When we watch death scenes in movies or on TV, they are often brutal and horrific. Do most of us even flinch or think twice about what we have just seen?

According to Daniel Johnson, MD, chief of the Palliative Care Department at Kaiser Permanente, it seems that not many viewers are fazed by the horrors of people dying in the films. This was the topic of the December 12, Arts in Medicine lecture by Johnson, titled “Last breaths and exploring life’s end through popular film.”

Most movies depict death with no social or personal context. Kids see death on television or in a film and might get the message that violence is painless – and justified.

During the lecture, Johnson showed clips from movies depicting the nonchalance of death and dying, including Butch Cassidy and the Sundance Kid and Thelma and Louise.

In the final scene of Butch Cassidy and the Sundance Kid, the train-robbing outlaws burst out of their hiding place into a field of gunfire – knowing they will die. However, the conversation they have only moments before their death is not somber but light: “What have we got to lose – just our lives?”

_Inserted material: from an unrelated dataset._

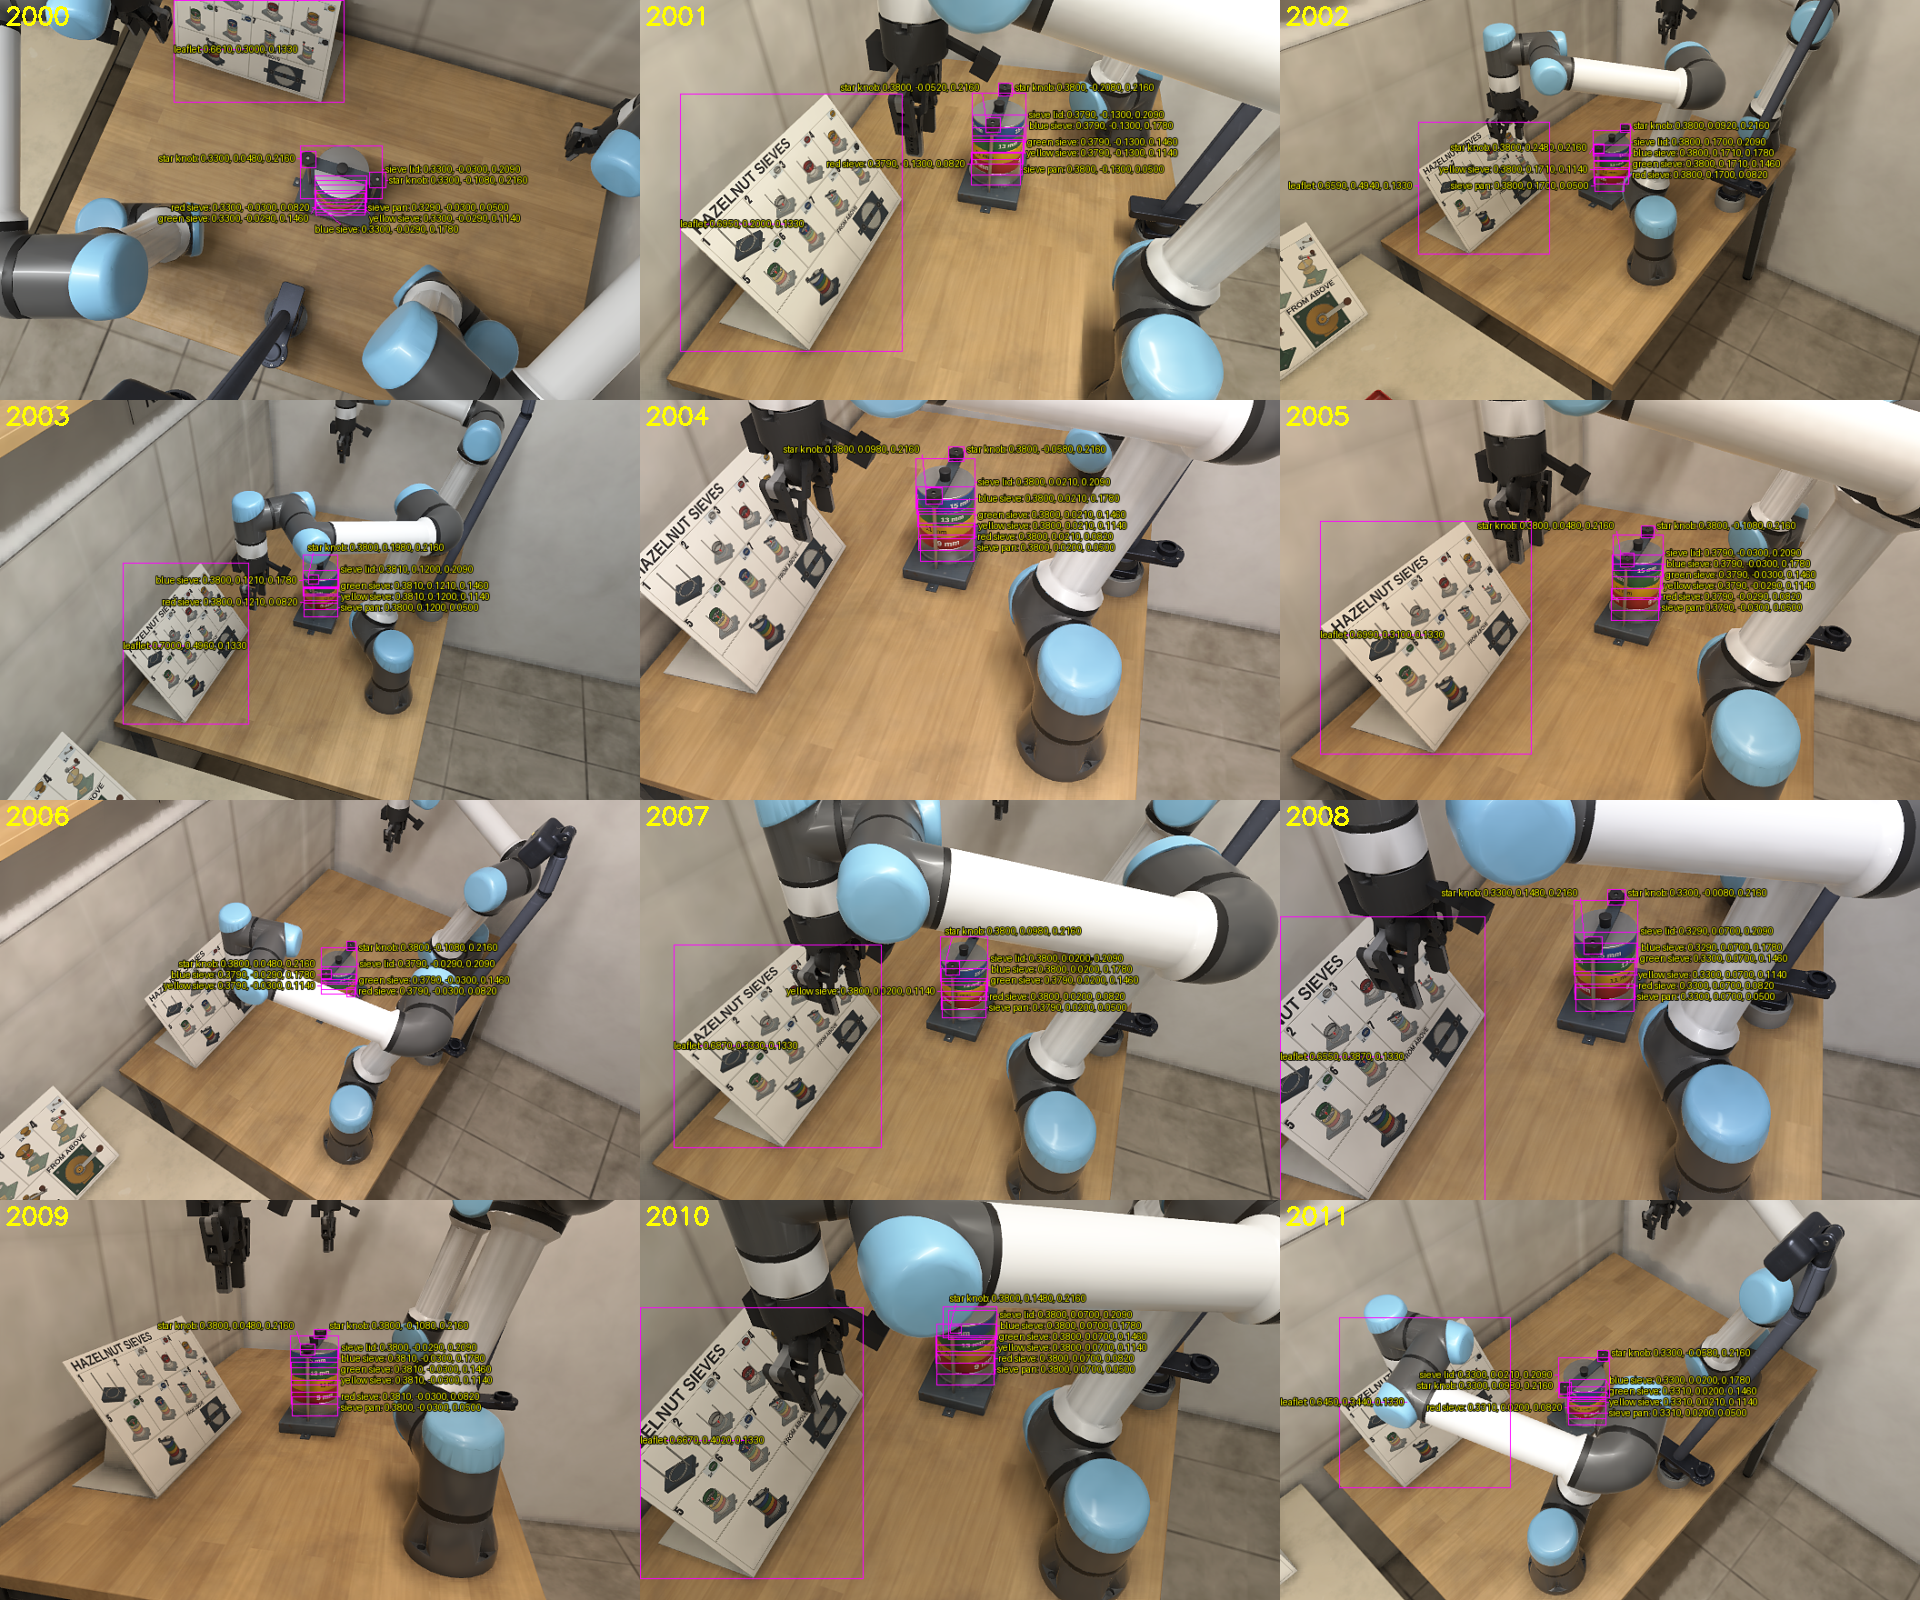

The same type of attitude is reflected in Thelma and Louise. The once-normal, women-turned-criminals spend their last moments smoking a cigarette and holding hands – and then drive off a cliff to escape the police. A seemingly casual decision to “go all the way,” ending their lives without trying to resolve any of the issues facing them.

In other research on the glamorization of death in films, Jonathan Hayes, MD, senior forensic pathologist in New York City’s Office of the Chief Medical Examiner and a freelance writer, describes what ails us as an “impairment of empathy of our ability to feel for others and to respect them.” He blames the hardening of the American heart on the glamorization of violence in music, movies, video games and television. And while it would be simplistic to suggest that media violence alone has the power to make people act out their aggressions, it tends to blurs the line between fantasy and reality.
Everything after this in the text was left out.